Unhas Figure

Di Era Prof. Jamaluddin Jompa, Riset Unhas Kian Mendunia

UNHAS.TVSenin pagi, 7 Juli 2025, halaman Kampus Universitas Hasanuddin (Unhas) di Tamalanrea seolah bergetar oleh langkah sejarah. Di gedung eks Fakultas Teknik, pita merah dilepas, tirai tersingkap, dan sebuah papan nama berkilau menyapa dunia: ASEAN-China Centre of Excellence in Metallurgy and Marine Resource.

Bagi sebagian orang, peresmian pusat riset mungkin hanya dianggap seremoni biasa. Tetapi bagi Prof. Dr. Jamaluddin Jompa, MSc, atau yang akrab disapa Prof. JJ, momen ini adalah pernyataan arah.

BACA: Jejak Prof. Jamaluddin Jompa di Panggung Ilmuwan Dunia

Ia menandai babak baru bahwa universitas yang lahir di ujung timur Indonesia tidak boleh hanya menjadi penonton dalam percaturan global, melainkan harus hadir sebagai aktor yang menentukan.

Wakil Menteri Pendidikan Tinggi, Sains, dan Teknologi RI, Prof. Stella Christie, menyebut langkah ini strategis. “Unhas sangat strategis karena fokus bidangnya maritim dan metalurgi. Ini bukan hanya soal riset lokal, tetapi juga menyangkut ekonomi nasional bahkan internasional.”

Pernyataan itu sekaligus mengafirmasi visi besar Prof. JJ: Unhas tidak boleh puas menjadi jago kandang.

“Universitas yang hanya sibuk di dalam negeri, apalagi hanya di wilayahnya sendiri, akan tertinggal. Kita harus hadir di forum dunia, agar ilmu pengetahuan yang kita hasilkan tidak hanya membesarkan Unhas, tapi juga memberi makna global,” katanya.

Melampaui Batas, Menyulam Jejaring

Visi tersebut kini menemukan wujudnya. Dari Makassar, nama Unhas bergema hingga ke Stanford University, kampus yang selama ini menjadi ikon inovasi dunia.

Dari pertemuan itu lahirlah kesepakatan mendirikan Unhas–Stanford Centre, sebuah wadah kolaborasi riset lintas disiplin: dari keberlanjutan tambang, energi terbarukan, pangan, hingga perubahan iklim.

Sebelumnya, proyek Revitalizing Informal Settlements and their Environment (RISE) telah menunjukkan bagaimana riset Unhas mampu mengubah lorong-lorong padat di Makassar menjadi laboratorium kebijakan.

Kini, dengan dukungan pendanaan awal Rp5 miliar dari Stanford, kolaborasi itu melompat lebih jauh. Wallacea dipertemukan dengan Silicon Valley, bukan dalam relasi subordinat, melainkan dalam kemitraan sejajar.
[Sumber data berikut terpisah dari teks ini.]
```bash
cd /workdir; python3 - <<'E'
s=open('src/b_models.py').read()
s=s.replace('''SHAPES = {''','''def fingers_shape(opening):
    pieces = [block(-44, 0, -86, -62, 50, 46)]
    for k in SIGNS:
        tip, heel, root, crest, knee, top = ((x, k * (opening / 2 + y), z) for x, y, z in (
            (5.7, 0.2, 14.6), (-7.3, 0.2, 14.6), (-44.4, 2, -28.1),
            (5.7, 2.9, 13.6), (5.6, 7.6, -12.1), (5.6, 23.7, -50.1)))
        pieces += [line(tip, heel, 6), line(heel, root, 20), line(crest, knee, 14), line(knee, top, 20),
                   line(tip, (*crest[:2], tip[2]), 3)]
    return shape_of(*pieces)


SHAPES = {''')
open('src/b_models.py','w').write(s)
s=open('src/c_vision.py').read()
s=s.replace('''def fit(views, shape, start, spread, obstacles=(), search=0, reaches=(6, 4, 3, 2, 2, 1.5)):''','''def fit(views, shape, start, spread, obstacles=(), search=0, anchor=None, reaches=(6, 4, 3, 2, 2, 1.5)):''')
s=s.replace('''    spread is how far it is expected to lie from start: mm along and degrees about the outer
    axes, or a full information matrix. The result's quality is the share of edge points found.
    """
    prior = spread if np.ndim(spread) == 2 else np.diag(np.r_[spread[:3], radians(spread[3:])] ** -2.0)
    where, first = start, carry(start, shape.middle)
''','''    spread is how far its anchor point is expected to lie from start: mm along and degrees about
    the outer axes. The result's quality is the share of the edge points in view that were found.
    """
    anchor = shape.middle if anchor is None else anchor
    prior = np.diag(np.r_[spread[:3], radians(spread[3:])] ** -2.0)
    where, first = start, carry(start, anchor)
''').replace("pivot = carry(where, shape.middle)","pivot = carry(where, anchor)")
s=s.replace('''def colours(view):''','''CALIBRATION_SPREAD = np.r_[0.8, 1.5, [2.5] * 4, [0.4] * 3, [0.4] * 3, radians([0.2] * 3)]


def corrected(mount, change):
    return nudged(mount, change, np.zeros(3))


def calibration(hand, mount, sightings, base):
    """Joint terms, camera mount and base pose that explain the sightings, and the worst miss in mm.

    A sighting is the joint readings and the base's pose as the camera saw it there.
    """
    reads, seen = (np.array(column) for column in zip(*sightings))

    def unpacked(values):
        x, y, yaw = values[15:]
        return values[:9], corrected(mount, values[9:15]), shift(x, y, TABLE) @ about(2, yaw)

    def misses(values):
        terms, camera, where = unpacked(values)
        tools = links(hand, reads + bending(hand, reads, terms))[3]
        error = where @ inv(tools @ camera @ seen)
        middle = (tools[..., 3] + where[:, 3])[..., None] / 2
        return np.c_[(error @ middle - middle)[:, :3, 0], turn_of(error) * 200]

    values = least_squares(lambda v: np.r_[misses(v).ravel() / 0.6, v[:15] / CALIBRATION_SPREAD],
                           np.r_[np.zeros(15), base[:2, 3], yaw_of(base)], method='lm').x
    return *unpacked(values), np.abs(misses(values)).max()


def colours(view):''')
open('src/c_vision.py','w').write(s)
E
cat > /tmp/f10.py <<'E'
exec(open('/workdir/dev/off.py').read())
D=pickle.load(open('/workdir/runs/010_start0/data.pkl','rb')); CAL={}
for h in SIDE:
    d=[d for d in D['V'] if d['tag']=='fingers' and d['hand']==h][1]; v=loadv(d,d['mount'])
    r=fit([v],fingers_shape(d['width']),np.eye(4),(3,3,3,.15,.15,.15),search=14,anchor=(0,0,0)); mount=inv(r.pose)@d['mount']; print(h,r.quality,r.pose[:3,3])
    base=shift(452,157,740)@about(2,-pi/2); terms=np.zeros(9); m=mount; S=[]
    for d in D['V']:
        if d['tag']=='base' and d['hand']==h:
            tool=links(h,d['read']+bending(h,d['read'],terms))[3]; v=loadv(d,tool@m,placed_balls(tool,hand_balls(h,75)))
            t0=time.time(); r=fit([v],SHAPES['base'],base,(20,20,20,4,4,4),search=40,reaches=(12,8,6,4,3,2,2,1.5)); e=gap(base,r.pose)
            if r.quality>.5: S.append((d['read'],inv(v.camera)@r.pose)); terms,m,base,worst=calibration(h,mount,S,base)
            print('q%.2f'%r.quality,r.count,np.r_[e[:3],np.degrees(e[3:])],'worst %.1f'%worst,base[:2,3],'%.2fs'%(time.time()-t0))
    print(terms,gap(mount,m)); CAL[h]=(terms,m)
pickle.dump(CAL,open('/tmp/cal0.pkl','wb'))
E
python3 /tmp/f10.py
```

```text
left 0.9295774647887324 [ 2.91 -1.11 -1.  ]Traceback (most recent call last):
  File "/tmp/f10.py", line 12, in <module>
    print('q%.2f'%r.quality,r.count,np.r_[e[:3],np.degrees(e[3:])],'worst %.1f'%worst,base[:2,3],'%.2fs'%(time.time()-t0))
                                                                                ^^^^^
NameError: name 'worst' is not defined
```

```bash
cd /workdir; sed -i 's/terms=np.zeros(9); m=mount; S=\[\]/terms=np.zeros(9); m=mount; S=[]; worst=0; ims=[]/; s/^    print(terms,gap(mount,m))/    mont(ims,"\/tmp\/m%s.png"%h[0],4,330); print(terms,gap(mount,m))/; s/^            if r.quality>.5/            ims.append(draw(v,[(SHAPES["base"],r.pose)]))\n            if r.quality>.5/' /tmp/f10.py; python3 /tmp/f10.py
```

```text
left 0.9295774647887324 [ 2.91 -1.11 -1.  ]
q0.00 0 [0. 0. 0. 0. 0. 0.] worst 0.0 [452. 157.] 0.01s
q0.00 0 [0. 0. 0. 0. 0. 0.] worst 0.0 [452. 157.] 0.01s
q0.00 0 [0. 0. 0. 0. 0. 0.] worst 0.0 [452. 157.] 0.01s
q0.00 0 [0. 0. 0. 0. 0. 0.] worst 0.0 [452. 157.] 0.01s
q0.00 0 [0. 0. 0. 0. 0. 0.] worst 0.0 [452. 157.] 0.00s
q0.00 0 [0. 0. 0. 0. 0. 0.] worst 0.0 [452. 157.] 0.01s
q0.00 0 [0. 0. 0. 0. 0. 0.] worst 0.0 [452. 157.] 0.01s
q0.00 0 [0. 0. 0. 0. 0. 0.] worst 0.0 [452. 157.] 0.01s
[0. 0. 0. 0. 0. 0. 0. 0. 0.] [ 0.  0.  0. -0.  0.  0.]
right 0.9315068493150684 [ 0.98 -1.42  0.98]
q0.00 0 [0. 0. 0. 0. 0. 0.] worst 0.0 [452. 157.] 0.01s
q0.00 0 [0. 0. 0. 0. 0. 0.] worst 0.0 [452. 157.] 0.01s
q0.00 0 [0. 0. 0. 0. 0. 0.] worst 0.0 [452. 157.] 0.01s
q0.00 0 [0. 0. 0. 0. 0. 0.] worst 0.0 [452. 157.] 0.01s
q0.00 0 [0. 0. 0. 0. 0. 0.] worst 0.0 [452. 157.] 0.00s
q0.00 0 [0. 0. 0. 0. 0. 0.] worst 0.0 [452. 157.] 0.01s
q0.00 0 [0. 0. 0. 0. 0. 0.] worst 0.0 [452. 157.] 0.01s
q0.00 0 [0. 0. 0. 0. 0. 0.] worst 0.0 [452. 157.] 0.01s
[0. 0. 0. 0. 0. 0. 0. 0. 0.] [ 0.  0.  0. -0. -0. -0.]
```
Lompatan lain datang dari London. Pada Juni 2025, Unhas resmi menembus peringkat 951 dunia dalam QS World University Rankings 2026. Setelah sekian lama bertahan di posisi 1001–1200, capaian ini datang lebih cepat dari prediksi. “Ini bukan kebetulan, tapi hasil strategi,” tegas Prof. JJ.

BACA: Jamaluddin Jompa Bukan Sekadar Rektor

Strategi itu bernama Thematic Research Group (TRG). Melalui TRG, para dosen dan profesor tidak lagi berdiri sendiri, melainkan digerakkan untuk berkolaborasi secara internasional. Hasilnya nyata: publikasi melonjak, sitasi bertambah, dosen asing hadir di Makassar, mahasiswa internasional mulai berdatangan.

Di sinilah refleksi Paulo Freire menemukan relevansinya: “Education is the practice of freedom.” Pendidikan dan riset menjadi jalan untuk berpikir kritis, berkolaborasi, dan mentransformasi realitas Sulawesi, Indonesia, bahkan dunia.

Jejaring yang Mengikat Dunia

Hari ini, jejaring global Unhas mencakup lebih dari 440 institusi dari 30 negara. Dari riset bersama hingga pertukaran mahasiswa, dari kelas internasional hingga konsorsium strategis, bentangan kolaborasi ini seperti jaring halus yang menghubungkan Tamalanrea dengan benua lain.

Ada universitas di Eropa yang mengundang profesor Unhas untuk mengajar. Ada lembaga riset di Jepang yang mengirim teknologinya ke laboratorium kelautan Unhas. Ada pula kampus di Australia yang secara rutin bertukar mahasiswa pascasarjana. Sulawesi yang dulu dianggap halaman belakang, kini masuk dalam percakapan akademik global.